Musandam-Oman Mastering the Med
After leading the MOD70 fleet from the Atlantic for its first passage yet into the Mediterranean Sea, passing the longitude of Tarifa yesterday evening at around 1730hrs UTC, Sidney Gavignet and the crew of Musandam-Oman Sail are pushing into the western Alboran Sea this morning with their leading margin at a healthy 14.3 miles. Posted Image
As the MOD70 European Tour bid farewell to the Atlantic, the passage through the Strait of Gibraltar – one of the busiest shipping lanes in Europe – was a complex one with very light breezes and strong contrary currents. That combination is proving a taxing one in particular for Spindrift racing and Groupe Edmond de Rothschild early this morning. On the 0330hrs UTC position report they were both polled making less than one knot, some eighteen miles to the east of Gibraltar towards the Spanish mainland.
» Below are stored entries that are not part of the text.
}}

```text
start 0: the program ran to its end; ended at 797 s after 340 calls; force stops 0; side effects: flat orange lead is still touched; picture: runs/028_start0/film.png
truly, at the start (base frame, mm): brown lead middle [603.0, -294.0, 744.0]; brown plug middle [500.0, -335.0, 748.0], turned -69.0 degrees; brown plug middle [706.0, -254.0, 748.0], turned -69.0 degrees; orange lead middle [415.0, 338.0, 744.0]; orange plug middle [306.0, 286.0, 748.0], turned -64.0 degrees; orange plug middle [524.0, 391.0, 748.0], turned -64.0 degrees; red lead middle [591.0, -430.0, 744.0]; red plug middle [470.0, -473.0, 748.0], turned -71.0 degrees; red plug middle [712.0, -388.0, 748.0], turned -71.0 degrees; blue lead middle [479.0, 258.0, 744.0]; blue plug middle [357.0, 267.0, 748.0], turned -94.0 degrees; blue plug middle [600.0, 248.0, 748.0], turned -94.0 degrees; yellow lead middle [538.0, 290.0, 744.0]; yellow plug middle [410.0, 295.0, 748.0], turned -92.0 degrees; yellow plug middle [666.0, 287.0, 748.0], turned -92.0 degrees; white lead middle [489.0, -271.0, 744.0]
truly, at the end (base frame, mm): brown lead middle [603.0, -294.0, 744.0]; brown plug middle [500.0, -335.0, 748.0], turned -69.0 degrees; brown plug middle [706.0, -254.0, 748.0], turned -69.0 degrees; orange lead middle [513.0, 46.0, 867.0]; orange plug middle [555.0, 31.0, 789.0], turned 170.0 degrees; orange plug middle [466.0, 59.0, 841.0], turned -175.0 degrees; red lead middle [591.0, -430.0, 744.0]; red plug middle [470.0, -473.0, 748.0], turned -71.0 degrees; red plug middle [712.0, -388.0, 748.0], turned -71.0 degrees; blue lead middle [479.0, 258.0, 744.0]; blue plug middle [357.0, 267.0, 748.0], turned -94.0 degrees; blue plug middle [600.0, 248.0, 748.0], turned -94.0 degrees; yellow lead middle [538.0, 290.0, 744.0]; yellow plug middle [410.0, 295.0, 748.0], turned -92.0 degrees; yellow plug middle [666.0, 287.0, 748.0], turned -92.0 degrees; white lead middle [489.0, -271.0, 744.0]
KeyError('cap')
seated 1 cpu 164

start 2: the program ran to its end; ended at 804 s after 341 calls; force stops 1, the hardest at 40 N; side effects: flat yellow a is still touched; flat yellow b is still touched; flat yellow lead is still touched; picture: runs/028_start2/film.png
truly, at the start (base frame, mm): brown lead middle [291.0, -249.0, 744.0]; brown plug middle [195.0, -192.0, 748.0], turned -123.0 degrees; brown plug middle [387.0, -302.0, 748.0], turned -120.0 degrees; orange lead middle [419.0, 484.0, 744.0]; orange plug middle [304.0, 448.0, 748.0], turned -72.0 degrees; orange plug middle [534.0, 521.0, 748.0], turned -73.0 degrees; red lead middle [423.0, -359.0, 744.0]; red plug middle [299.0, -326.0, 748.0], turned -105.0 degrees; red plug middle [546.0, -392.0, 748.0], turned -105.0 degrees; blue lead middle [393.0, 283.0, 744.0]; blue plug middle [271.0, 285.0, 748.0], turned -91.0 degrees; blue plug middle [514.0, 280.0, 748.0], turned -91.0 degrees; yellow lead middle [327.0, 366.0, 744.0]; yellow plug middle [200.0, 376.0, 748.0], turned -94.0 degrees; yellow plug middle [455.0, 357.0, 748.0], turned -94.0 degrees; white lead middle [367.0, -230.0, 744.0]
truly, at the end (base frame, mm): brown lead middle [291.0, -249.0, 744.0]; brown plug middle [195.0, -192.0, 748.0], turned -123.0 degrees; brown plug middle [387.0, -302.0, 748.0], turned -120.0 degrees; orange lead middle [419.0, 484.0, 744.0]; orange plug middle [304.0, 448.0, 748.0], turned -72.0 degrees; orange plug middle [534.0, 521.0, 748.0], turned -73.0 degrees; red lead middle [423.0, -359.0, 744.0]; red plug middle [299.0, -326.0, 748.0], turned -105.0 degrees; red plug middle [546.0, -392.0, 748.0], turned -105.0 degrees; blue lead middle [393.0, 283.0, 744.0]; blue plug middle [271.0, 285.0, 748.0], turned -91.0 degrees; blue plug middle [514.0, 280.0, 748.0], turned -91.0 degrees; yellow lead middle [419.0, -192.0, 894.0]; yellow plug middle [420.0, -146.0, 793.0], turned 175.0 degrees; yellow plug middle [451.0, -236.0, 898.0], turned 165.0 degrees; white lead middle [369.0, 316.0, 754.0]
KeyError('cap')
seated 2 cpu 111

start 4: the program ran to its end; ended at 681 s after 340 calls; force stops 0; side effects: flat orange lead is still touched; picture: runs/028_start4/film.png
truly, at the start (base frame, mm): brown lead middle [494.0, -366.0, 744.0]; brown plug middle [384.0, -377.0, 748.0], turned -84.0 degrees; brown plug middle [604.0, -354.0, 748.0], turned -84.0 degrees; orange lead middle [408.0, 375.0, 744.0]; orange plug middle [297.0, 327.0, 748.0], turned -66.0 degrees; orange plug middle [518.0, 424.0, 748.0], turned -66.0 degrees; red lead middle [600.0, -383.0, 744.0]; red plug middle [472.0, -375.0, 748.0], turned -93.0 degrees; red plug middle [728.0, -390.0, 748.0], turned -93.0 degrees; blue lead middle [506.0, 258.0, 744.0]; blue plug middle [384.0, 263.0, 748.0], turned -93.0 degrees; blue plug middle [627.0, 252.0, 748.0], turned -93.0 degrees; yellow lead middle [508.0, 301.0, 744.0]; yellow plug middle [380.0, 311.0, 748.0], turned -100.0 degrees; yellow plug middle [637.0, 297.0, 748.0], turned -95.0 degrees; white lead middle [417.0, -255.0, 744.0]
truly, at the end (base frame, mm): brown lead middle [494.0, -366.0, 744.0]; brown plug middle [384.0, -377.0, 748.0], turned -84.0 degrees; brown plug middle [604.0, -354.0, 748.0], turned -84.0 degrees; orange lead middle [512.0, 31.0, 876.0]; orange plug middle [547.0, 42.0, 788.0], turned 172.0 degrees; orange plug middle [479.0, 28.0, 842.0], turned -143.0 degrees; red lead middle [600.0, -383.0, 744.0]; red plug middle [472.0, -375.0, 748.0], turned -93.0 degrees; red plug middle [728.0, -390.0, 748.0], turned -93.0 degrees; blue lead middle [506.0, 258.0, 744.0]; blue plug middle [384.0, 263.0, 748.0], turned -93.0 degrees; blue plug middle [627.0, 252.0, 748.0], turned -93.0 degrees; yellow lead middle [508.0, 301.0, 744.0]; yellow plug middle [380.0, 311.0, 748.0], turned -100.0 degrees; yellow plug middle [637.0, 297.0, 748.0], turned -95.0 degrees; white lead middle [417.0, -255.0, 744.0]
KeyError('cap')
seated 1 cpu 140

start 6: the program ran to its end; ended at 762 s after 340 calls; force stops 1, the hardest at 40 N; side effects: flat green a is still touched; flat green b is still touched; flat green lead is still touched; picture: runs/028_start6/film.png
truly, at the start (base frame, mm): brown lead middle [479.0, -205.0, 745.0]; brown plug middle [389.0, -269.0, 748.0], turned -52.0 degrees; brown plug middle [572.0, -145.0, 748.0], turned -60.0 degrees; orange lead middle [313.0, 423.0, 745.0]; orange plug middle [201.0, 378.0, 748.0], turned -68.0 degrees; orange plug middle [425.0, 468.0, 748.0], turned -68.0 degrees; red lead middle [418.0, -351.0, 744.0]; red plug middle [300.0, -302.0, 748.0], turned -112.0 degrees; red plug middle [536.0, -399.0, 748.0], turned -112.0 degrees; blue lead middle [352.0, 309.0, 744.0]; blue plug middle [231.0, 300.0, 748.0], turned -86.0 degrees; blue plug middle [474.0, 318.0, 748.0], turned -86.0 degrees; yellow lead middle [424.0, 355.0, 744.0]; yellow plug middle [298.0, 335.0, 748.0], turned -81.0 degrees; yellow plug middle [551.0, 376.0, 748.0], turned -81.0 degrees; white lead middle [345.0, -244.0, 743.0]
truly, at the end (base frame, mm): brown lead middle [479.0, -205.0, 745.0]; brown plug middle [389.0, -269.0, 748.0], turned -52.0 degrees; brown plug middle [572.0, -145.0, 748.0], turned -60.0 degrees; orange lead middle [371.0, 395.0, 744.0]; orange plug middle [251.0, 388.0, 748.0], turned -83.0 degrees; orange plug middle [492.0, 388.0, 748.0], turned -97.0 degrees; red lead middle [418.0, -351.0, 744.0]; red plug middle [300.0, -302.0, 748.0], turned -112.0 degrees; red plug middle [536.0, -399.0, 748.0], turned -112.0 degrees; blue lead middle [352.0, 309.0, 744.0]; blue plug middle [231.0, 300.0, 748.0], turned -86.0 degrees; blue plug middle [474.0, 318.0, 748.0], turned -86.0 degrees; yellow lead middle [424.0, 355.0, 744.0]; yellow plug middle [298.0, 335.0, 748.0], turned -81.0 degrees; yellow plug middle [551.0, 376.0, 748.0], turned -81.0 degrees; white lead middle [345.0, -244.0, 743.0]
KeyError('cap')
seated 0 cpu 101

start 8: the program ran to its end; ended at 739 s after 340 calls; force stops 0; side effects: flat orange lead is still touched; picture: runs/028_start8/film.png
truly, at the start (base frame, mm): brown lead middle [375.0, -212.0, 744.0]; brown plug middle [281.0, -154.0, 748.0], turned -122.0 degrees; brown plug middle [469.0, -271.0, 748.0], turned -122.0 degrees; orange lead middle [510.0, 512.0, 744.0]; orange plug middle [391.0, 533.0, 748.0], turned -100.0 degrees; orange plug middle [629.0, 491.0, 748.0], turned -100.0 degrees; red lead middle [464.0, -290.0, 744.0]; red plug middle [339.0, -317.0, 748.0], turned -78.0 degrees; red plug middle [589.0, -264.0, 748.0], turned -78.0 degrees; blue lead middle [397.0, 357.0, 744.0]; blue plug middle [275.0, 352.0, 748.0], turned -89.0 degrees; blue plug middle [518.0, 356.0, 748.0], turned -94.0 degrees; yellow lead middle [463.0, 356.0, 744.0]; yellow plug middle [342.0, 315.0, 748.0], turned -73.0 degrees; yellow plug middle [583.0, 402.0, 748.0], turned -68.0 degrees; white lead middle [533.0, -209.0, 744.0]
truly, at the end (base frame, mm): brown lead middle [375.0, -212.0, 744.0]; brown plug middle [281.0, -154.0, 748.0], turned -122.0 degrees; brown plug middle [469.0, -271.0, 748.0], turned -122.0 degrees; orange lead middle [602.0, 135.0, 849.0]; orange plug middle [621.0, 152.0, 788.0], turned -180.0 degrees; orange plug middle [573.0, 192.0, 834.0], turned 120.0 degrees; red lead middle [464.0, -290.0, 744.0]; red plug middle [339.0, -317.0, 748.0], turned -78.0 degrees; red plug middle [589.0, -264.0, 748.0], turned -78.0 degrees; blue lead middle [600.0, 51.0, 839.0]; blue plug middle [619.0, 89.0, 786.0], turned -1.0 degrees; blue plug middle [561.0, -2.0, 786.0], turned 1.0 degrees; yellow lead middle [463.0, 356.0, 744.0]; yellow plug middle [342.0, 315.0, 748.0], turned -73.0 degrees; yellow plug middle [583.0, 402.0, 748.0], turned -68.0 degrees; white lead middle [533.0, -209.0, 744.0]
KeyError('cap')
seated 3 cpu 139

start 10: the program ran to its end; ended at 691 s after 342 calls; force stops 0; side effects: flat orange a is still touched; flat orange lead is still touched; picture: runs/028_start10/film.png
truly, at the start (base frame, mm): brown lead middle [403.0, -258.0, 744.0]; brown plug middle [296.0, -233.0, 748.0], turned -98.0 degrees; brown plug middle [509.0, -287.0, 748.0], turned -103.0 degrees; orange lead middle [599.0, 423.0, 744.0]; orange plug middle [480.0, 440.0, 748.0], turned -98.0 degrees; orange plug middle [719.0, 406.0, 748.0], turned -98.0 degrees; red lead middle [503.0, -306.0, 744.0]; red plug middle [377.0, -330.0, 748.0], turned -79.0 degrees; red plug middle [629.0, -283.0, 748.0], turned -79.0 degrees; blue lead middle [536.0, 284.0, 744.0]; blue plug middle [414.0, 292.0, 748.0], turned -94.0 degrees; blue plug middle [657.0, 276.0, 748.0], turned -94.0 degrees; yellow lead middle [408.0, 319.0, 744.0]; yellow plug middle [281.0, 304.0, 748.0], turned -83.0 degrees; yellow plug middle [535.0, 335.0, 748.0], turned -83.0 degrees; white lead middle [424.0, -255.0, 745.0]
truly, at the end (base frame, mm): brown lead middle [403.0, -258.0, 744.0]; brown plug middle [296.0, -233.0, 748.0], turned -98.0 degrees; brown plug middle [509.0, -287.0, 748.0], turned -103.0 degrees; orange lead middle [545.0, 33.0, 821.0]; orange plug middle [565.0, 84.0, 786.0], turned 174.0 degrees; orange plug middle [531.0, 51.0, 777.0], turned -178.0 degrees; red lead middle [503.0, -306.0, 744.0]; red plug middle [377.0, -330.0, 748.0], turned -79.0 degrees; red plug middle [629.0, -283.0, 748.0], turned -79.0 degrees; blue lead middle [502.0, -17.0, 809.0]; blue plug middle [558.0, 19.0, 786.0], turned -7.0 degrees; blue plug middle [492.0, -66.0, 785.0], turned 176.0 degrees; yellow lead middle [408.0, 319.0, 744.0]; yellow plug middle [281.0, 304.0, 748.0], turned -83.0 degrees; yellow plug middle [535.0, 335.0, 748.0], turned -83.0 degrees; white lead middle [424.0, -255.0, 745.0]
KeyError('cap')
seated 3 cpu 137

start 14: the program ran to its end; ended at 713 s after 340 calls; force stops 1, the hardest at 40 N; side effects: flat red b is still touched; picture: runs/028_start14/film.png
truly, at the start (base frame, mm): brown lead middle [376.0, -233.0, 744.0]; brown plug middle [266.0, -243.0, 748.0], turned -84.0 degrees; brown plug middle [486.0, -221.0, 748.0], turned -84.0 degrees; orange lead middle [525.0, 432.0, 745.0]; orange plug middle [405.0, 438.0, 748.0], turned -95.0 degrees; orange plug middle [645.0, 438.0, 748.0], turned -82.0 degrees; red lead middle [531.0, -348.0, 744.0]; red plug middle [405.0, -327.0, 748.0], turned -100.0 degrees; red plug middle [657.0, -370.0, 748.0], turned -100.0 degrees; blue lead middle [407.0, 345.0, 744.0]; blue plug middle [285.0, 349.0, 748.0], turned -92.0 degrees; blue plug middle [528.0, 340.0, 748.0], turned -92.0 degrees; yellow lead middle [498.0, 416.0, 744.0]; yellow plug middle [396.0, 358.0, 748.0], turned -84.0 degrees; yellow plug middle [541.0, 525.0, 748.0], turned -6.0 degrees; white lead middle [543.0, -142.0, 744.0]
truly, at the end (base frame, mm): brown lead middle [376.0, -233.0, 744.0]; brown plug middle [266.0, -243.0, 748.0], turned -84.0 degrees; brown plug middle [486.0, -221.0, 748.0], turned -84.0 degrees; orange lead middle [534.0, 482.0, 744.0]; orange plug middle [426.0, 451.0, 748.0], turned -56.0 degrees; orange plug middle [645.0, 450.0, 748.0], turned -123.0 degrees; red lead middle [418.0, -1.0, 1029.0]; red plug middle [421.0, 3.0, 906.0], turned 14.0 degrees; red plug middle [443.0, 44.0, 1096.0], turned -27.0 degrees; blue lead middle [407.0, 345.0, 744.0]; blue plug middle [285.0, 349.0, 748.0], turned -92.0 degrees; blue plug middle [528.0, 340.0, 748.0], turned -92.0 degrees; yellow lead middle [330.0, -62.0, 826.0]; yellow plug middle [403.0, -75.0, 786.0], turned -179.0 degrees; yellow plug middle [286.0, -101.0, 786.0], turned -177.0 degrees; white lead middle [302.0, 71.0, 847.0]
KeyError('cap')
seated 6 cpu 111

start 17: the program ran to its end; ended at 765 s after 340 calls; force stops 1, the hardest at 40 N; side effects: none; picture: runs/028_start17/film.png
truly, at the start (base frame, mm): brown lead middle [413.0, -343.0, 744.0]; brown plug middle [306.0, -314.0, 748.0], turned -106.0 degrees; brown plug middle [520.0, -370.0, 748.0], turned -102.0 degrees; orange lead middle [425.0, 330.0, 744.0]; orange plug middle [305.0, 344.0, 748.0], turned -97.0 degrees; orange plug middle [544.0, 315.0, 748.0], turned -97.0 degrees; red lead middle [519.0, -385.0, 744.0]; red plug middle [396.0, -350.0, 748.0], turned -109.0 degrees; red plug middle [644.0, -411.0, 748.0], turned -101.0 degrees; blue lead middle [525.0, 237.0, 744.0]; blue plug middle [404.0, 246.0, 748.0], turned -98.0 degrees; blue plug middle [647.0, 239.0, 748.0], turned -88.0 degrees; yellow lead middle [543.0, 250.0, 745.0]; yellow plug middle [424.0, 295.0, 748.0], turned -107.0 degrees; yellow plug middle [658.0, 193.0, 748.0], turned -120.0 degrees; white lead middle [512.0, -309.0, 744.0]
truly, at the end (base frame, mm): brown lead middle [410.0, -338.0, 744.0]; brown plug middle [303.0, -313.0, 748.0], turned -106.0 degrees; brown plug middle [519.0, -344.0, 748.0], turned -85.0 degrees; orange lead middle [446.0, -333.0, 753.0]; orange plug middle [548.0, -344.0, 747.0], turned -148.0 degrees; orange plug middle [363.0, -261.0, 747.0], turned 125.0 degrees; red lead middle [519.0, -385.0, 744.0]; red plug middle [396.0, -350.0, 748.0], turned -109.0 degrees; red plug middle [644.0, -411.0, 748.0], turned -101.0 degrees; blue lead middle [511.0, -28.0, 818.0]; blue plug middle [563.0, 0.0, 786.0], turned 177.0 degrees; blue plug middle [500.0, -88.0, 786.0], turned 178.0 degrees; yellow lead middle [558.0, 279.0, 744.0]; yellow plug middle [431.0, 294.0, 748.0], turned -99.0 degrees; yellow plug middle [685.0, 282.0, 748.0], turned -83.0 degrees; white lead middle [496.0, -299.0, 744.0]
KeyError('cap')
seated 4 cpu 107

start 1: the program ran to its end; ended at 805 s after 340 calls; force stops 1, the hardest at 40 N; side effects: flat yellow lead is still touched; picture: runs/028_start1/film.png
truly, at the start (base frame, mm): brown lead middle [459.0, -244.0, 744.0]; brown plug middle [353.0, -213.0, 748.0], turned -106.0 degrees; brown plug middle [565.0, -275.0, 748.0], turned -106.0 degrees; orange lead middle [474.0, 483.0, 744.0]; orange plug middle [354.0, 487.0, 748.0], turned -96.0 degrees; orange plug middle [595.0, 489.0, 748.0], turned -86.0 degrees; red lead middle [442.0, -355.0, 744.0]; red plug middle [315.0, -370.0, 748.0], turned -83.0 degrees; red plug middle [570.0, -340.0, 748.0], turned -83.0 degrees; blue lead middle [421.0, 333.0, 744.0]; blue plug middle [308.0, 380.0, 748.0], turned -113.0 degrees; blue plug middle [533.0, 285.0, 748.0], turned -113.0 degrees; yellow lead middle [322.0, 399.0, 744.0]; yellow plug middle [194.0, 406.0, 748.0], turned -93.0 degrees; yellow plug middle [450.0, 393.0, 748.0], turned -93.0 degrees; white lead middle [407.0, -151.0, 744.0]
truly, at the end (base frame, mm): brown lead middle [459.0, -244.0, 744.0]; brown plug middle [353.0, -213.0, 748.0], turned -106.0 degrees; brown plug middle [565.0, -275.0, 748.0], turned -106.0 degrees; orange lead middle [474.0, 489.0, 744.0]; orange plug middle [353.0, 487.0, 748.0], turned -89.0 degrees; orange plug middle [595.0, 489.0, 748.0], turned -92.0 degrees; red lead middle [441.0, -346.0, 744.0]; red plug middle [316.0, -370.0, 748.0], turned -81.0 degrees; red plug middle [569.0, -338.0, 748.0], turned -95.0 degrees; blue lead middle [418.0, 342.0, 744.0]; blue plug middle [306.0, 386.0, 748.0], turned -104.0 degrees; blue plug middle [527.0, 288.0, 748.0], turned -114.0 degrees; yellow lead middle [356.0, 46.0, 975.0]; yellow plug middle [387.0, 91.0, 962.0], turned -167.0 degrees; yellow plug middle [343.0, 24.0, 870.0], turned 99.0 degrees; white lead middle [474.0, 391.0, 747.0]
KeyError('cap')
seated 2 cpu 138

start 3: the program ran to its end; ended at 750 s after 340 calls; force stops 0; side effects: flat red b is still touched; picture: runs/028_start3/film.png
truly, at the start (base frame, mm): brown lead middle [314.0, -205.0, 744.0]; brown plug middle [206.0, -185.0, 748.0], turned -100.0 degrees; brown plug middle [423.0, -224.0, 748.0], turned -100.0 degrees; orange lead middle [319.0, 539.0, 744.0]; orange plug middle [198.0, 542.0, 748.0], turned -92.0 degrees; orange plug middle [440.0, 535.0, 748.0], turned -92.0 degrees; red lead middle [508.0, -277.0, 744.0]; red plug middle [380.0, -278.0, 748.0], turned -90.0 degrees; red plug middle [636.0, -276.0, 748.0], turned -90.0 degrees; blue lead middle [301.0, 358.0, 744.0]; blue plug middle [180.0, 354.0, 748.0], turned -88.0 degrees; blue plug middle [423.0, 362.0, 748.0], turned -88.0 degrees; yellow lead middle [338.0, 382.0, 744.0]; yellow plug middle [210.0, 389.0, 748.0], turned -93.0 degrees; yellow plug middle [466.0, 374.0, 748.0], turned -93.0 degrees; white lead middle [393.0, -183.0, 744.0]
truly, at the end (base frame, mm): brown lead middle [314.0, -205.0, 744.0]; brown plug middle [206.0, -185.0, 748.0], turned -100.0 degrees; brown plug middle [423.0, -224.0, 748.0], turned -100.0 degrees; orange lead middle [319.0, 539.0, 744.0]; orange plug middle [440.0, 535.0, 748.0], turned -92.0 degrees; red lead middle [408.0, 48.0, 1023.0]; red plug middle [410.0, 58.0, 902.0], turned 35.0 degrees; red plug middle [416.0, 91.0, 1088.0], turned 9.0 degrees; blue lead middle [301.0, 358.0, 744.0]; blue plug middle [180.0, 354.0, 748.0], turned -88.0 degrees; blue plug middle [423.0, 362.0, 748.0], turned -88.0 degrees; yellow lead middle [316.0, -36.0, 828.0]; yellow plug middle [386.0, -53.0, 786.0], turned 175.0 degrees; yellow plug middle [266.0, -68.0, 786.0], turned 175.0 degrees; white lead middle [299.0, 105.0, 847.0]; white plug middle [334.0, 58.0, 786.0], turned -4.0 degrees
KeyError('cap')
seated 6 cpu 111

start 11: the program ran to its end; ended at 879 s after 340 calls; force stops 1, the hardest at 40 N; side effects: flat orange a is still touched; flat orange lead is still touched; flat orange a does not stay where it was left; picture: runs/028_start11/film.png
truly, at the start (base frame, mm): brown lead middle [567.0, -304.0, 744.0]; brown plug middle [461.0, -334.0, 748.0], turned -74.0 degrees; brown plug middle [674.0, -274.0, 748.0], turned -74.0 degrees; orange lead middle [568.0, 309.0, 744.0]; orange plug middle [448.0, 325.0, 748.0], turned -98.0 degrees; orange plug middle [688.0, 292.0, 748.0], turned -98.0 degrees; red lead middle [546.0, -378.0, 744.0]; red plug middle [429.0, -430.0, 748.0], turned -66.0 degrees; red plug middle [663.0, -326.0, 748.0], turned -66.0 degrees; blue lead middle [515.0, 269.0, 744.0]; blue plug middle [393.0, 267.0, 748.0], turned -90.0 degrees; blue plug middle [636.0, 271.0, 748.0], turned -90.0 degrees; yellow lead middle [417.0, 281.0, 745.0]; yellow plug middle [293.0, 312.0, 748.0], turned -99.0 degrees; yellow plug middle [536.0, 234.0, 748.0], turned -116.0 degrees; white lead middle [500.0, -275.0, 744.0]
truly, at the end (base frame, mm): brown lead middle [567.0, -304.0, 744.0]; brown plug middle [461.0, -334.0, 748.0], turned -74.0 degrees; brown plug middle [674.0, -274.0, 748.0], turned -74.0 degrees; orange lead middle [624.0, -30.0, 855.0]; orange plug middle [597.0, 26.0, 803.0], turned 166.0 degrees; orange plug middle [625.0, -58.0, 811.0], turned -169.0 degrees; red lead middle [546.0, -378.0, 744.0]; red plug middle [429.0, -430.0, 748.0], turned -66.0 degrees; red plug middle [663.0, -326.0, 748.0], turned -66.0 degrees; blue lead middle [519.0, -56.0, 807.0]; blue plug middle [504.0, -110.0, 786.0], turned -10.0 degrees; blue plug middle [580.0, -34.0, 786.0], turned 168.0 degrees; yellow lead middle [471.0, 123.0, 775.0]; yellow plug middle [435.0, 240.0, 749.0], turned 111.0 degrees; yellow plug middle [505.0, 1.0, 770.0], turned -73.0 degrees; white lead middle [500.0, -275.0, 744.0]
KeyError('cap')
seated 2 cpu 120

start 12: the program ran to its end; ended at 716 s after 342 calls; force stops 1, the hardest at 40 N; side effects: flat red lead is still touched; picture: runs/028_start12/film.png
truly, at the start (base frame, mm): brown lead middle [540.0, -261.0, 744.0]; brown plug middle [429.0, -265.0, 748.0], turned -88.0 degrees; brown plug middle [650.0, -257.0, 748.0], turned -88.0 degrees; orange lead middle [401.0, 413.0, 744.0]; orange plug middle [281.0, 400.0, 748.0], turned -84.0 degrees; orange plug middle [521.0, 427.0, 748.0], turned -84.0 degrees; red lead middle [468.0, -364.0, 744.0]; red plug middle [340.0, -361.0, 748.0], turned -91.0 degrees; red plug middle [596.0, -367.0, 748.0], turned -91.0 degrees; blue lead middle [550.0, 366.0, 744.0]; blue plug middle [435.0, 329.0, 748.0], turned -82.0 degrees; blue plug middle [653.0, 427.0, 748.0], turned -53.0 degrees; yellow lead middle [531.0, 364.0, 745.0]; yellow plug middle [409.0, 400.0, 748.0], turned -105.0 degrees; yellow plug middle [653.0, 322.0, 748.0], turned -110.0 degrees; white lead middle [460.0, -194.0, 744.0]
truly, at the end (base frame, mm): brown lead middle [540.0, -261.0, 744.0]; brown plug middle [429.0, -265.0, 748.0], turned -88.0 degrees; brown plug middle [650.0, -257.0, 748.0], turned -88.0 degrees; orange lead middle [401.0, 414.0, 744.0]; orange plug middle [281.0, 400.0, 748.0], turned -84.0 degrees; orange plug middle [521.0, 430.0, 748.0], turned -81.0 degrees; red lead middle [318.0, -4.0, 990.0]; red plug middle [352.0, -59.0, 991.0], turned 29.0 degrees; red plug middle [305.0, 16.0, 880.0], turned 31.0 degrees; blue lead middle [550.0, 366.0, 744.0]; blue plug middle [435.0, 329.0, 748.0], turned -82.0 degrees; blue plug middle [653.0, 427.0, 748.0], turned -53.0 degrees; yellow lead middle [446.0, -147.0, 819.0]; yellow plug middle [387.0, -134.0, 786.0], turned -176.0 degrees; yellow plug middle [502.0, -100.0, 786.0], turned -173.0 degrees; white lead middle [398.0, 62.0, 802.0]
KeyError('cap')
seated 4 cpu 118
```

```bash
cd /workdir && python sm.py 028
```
Their deficit to the leaders was at 46 and 49 miles and was continuing to grow as Musandam-Oman Sail punched east at 8 knots boat speed this morning.
“We feel better here, in the lead, than 40 miles behind, but in these flukey winds, each position report is stressful. Stress is useless, what can we do if we fall in a “hole of no wind”?!” skipper Sidney Gavignet noted this morning.
And from on board Brian Thompson also wrote last night: “Today provided some memorable sailing as we tacked up the Spanish coast towards Tarifa, flat seas, 20knots of wind and great scenery. At one beach we tacked just to windward of about 100 kitesurfers, their kites darting across the blue skies like butterflies.”
It has been a relatively profitable night too for Michel Desjoyeaux and the team on FONCIA. The overall leaders of the MOD70 European Tour lie third but have made a steady inroad into their deficit to second placed Race for Water, now less than one mile behind.
The scenario might be a ‘rich get richer’ one for the leaders as they approach the western fringe of a system centred to the west of the Balearics which will generate slightly more wind. Gavignet noting that they anticipate a SW’ly flow to get to them first.
On the morning radio vacation call to the leader from Race HQ in Marseille, where the fleet should finish, Gavignet explained: “There is not a lot of wind but some seas so the rig is moving around a lot in all directions. We have our main and gennaker set (he does not say what wind). Last night I had one watch where we ended up gybing because we had no speed whatsoever and gybing got our back to the waves to get a little push. We had one little episode with a ship, which was right close to us. I even asked we start the engine but we did not need it.
It has been light with more wind than waves and so it was not so pleasant with the rig moving around. It is hard to trim the sails. But now we see Brian is back and we are making 10 knots, 11.1 being the record for the night. Of course it is nice to be at the front but at the same time you worry about falling into a hole, and each sched report is stressful waiting to see what has happened.
According to Jeff (Cuzon, navigator) the wind will pick up in the day and will come from the SW and for us that should be good because it will fill down from the north and we will be downwind of the fleet.
Brian is at the helm, Khamis on deck asleep on the forward net. Jeff and Fahad are in the bunks and Thomas Le Breton is eating.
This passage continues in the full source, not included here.